Who are you into right now?
I recently discovered animator Becky James. What is so harsh and funny about her work is not something you need to know other films in order to “get”. It’s pure attitude and genius.

A song we wish we wrote/played is…
“Come On And Dance” by Motley Crue.

What do you want people to take away from your live shows?
Their voice is tired from singing, their body is tired from dancing, their hands are tired from clapping, The brain is tired from interpreting. They are satisfied emotionally and sexually.

Where is your favorite place to perform?
Very near my bandmates John, Ed and Satomi.

The best advice Deerhoof ever received was…
“Do your thing.”

Have you ever had any negative experience due to a female lead vocalist? Do you think the music industry treats female musicians differently to male musicians?
I’m no expert on the music industry. We were on one record label (Kill Rock Stars) for 16 years and now we’re on Polyvinyl. I never found that either one systematically treated the girl differently from the boys. Photographers always want Satomi to stand in front at photo shoots, but it might also be because she’s the singer or because she’s the shortest. Some men on staff at venues can be incredibly rude to Satomi. Personally I only have positive experiences from my female lead vocalist. She is very talented and kind.

What’s next for Deerhoof?
Three more lists of influences from John, Ed and Satomi

Deerhoof are currently touring Australia. This information can be found somewhere on the Internet, though only where they release their music, not where they promote it (a full list of tour dates can be found here).

7 thoughts on “q&a: deerhoof

  1. I kept waiting for something worse to come, and then it never did. Having interviewed a number of musos and known quite a lot of them, I don’t read this interview as anywhere near as hostile or unpublishable as you portray in your introduction. I think that his answers are abrupt, yes, but that’s quite common, particularly when responding to a set of written questions. I think he’s actually put a bit of thought into responding to questions such as your one about what it’s like to have a frontwoman. Sadly the reality is that the average muso is not that profuse at conversation or promoting themself. At least this wasn’t a live-to-air radio interview 😉

  2. Or maybe some of them like ‘mere mortals’ in real life are just morons…. After all the muso isn’t doing the music journalist a favour au contraire.

  3. Not at all useful? He gives a gigantic list of bands he likes, and when I read interviews of bands I like, hearing any of their favorite music, books and movies is half the point. I don’t understand how you could see that list and think lack of effort. Rude.

  4. i found greg’s answers pretty useful. i wouldn’t call them “useless” at all. it just sounds like he’s sick of answering certain dumb questions. you might be too if you were in his shoes.
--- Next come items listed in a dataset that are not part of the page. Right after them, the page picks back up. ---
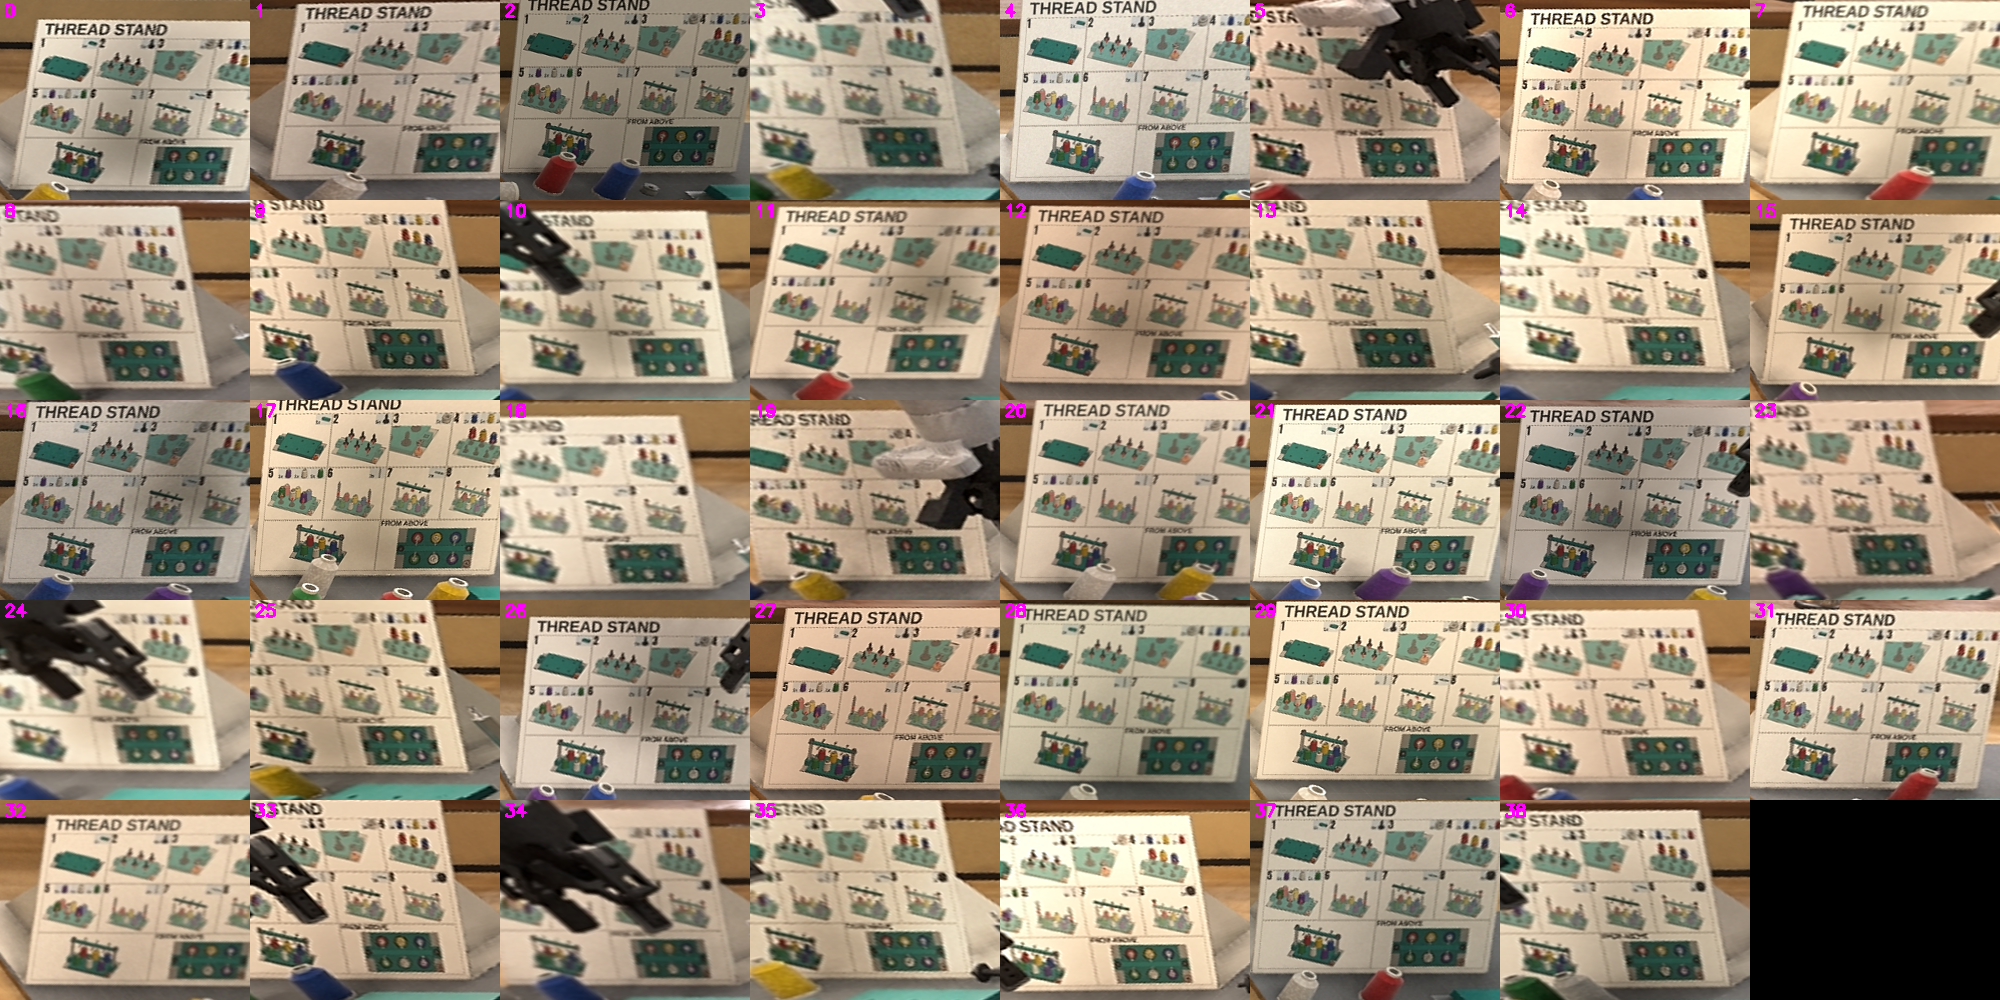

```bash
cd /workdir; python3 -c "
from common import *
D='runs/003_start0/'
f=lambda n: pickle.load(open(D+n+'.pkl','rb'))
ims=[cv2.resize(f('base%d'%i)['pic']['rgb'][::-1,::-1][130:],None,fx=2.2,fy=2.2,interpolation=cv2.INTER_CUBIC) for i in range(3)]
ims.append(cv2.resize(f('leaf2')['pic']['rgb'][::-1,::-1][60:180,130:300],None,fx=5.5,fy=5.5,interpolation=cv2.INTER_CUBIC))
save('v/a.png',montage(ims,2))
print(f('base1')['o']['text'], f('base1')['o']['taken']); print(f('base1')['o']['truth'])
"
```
    the writer should stop being such a baby and expecting an “A” for effort. welcome to reality.

  5. Did you read the entire gigantic list of bands, John and Chris? If so, then I award you gentlemen the “A” for effort!

  6. Thanks guys for all your responses, even the negative ones. It was refreshing to hear your perspectives on it. When reading it all over again I see that it wasn’t so so bad, and calling the answers useless was kind of extreme.

    However, I would like to say that Greg shot over a really nice apology to us that I will post here:

    dear christine,
    hi it’s greg from deerhoof. that was sweet what you said about listening to deerhoof. your questions were good. i liked answering them. i totally understand you felt disappointed when my answers were short and cheeky. i was really happy with them but i can see it’s not what you were hoping for. usually i get told that my answers are way too long so i was experimenting. not that that makes you feel any better. anyway i thought it was cool you gave your honest reaction in the article. i hope your feelings werent actually hurt but they have been, please accept my apology.

    Of course, I do.

    Thanks all for your feedback!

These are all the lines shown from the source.